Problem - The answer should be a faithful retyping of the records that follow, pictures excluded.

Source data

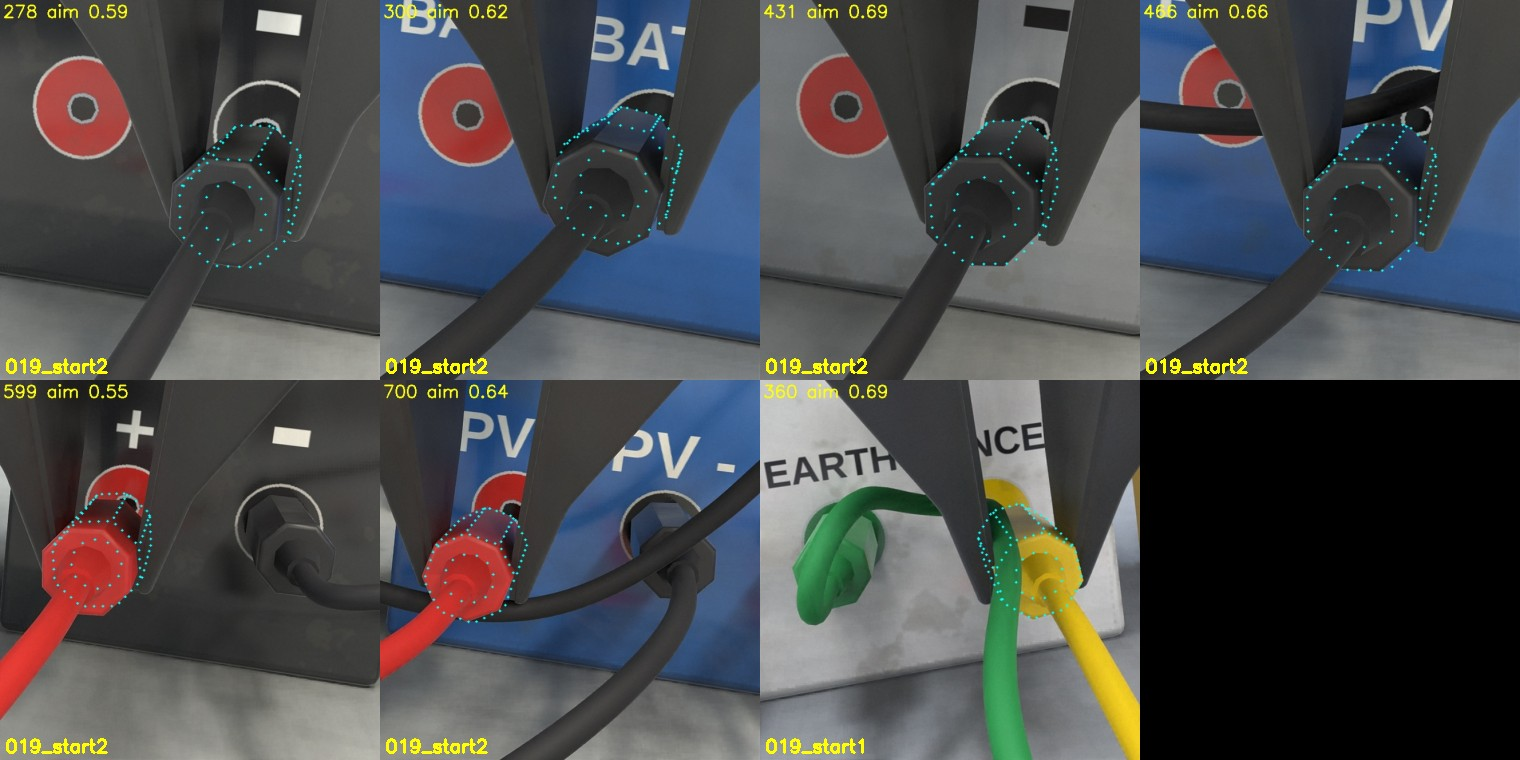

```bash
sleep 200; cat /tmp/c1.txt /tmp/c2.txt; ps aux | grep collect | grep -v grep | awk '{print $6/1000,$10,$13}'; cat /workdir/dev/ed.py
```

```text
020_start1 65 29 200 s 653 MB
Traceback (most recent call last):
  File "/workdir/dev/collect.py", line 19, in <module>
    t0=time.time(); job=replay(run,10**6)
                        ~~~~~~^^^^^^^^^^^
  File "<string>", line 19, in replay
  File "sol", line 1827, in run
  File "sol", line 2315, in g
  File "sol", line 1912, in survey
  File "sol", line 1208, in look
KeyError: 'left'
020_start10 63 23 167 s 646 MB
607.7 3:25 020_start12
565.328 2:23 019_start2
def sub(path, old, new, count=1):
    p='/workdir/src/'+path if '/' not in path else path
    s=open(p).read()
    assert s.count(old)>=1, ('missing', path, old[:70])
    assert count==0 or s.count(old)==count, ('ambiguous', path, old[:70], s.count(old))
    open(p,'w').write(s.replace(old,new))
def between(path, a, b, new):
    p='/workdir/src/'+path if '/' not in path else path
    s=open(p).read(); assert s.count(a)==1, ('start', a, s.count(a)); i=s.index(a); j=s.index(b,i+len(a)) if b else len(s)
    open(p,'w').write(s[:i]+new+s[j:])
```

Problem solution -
```bash
sleep 200; cat /tmp/c1.txt /tmp/c2.txt; ps aux | grep collect | grep -v grep | awk '{print $6/1000,$10,$13}'; cat /workdir/dev/ed.py
```

```text
020_start1 65 29 200 s 653 MB
Traceback (most recent call last):
  File "/workdir/dev/collect.py", line 19, in <module>
    t0=time.time(); job=replay(run,10**6)
                        ~~~~~~^^^^^^^^^^^
  File "<string>", line 19, in replay
  File "sol", line 1827, in run
  File "sol", line 2315, in g
  File "sol", line 1912, in survey
  File "sol", line 1208, in look
KeyError: 'left'
020_start10 63 23 167 s 646 MB
607.7 3:25 020_start12
565.328 2:23 019_start2
def sub(path, old, new, count=1):
    p='/workdir/src/'+path if '/' not in path else path
    s=open(p).read()
    assert s.count(old)>=1, ('missing', path, old[:70])
    assert count==0 or s.count(old)==count, ('ambiguous', path, old[:70], s.count(old))
    open(p,'w').write(s.replace(old,new))
def between(path, a, b, new):
    p='/workdir/src/'+path if '/' not in path else path
    s=open(p).read(); assert s.count(a)==1, ('start', a, s.count(a)); i=s.index(a); j=s.index(b,i+len(a)) if b else len(s)
    open(p,'w').write(s[:i]+new+s[j:])
```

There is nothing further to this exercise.